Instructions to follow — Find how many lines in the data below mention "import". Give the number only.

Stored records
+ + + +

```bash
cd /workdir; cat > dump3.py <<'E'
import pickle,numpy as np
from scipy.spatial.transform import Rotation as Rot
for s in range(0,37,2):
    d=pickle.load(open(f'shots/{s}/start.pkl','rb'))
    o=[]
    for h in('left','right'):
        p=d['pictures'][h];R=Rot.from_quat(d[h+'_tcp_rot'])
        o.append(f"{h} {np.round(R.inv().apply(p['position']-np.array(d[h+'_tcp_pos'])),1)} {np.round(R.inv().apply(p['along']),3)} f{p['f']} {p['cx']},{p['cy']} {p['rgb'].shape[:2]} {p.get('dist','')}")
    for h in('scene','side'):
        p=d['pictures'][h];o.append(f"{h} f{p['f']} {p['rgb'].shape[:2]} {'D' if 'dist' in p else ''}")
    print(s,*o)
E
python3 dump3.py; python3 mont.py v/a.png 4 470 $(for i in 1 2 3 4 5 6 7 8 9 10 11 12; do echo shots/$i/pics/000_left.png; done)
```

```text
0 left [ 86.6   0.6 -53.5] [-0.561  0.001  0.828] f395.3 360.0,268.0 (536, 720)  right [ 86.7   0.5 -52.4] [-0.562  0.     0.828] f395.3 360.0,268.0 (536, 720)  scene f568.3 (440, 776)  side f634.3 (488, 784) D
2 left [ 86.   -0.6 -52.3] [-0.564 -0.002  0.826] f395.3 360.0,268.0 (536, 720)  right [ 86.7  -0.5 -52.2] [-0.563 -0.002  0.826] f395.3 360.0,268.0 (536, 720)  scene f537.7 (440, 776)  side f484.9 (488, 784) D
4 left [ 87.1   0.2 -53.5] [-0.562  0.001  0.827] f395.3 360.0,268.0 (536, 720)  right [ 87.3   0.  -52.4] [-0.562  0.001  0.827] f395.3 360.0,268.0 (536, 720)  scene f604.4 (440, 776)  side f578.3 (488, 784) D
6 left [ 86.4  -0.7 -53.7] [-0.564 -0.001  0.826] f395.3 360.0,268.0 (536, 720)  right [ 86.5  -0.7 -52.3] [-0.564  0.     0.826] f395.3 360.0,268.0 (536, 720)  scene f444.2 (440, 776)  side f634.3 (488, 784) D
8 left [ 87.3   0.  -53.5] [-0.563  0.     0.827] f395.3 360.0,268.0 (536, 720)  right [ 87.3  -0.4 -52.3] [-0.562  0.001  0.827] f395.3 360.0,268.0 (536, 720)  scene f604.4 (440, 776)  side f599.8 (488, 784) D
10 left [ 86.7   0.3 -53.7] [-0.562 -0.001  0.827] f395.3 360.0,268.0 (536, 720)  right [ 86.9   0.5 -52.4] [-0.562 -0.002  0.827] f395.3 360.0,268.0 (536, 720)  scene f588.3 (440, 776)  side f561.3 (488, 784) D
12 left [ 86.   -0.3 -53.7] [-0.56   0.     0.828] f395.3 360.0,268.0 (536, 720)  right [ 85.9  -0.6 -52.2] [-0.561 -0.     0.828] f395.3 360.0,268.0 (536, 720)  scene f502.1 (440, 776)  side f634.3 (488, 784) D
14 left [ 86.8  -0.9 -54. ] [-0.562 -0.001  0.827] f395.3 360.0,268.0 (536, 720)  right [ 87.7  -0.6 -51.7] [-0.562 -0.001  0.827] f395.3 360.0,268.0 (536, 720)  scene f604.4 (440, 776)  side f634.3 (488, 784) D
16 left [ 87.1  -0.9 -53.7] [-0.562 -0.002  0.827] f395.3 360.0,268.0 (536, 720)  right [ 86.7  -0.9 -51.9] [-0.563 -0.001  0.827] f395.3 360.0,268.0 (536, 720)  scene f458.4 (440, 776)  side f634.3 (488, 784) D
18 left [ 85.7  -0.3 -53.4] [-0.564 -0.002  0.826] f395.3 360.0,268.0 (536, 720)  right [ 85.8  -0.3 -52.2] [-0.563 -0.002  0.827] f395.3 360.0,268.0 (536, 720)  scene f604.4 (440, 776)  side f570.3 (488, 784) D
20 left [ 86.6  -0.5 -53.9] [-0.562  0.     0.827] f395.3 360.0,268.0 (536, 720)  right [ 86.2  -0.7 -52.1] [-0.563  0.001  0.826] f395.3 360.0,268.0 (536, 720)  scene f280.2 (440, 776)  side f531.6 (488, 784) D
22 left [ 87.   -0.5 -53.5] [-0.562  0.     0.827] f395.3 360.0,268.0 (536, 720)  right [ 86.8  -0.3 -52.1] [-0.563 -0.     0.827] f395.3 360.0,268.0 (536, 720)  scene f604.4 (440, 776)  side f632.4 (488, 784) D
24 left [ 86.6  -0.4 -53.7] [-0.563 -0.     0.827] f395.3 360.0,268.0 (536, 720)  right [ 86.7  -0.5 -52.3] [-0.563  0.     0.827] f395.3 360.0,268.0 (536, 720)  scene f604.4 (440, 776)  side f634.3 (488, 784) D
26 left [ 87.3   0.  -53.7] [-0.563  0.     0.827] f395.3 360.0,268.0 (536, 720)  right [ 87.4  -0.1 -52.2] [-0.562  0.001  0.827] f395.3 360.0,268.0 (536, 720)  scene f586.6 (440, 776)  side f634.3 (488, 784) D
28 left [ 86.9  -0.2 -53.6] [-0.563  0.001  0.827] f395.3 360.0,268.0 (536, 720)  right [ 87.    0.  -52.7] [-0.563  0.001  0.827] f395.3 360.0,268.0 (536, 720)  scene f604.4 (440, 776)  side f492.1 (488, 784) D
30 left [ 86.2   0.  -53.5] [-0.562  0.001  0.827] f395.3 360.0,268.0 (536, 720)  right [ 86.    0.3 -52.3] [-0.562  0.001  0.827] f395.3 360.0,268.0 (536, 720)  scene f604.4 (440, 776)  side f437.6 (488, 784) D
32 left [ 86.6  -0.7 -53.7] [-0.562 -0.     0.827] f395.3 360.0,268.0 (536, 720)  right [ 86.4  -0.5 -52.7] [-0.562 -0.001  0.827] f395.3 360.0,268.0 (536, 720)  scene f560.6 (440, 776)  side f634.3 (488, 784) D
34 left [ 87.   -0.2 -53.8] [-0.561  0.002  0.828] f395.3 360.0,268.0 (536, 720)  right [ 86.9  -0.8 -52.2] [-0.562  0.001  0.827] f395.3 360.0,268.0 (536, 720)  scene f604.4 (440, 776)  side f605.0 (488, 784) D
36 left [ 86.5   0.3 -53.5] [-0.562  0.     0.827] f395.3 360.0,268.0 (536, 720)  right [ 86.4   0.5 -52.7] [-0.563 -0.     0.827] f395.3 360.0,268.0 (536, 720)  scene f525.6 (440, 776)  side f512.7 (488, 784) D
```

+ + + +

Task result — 2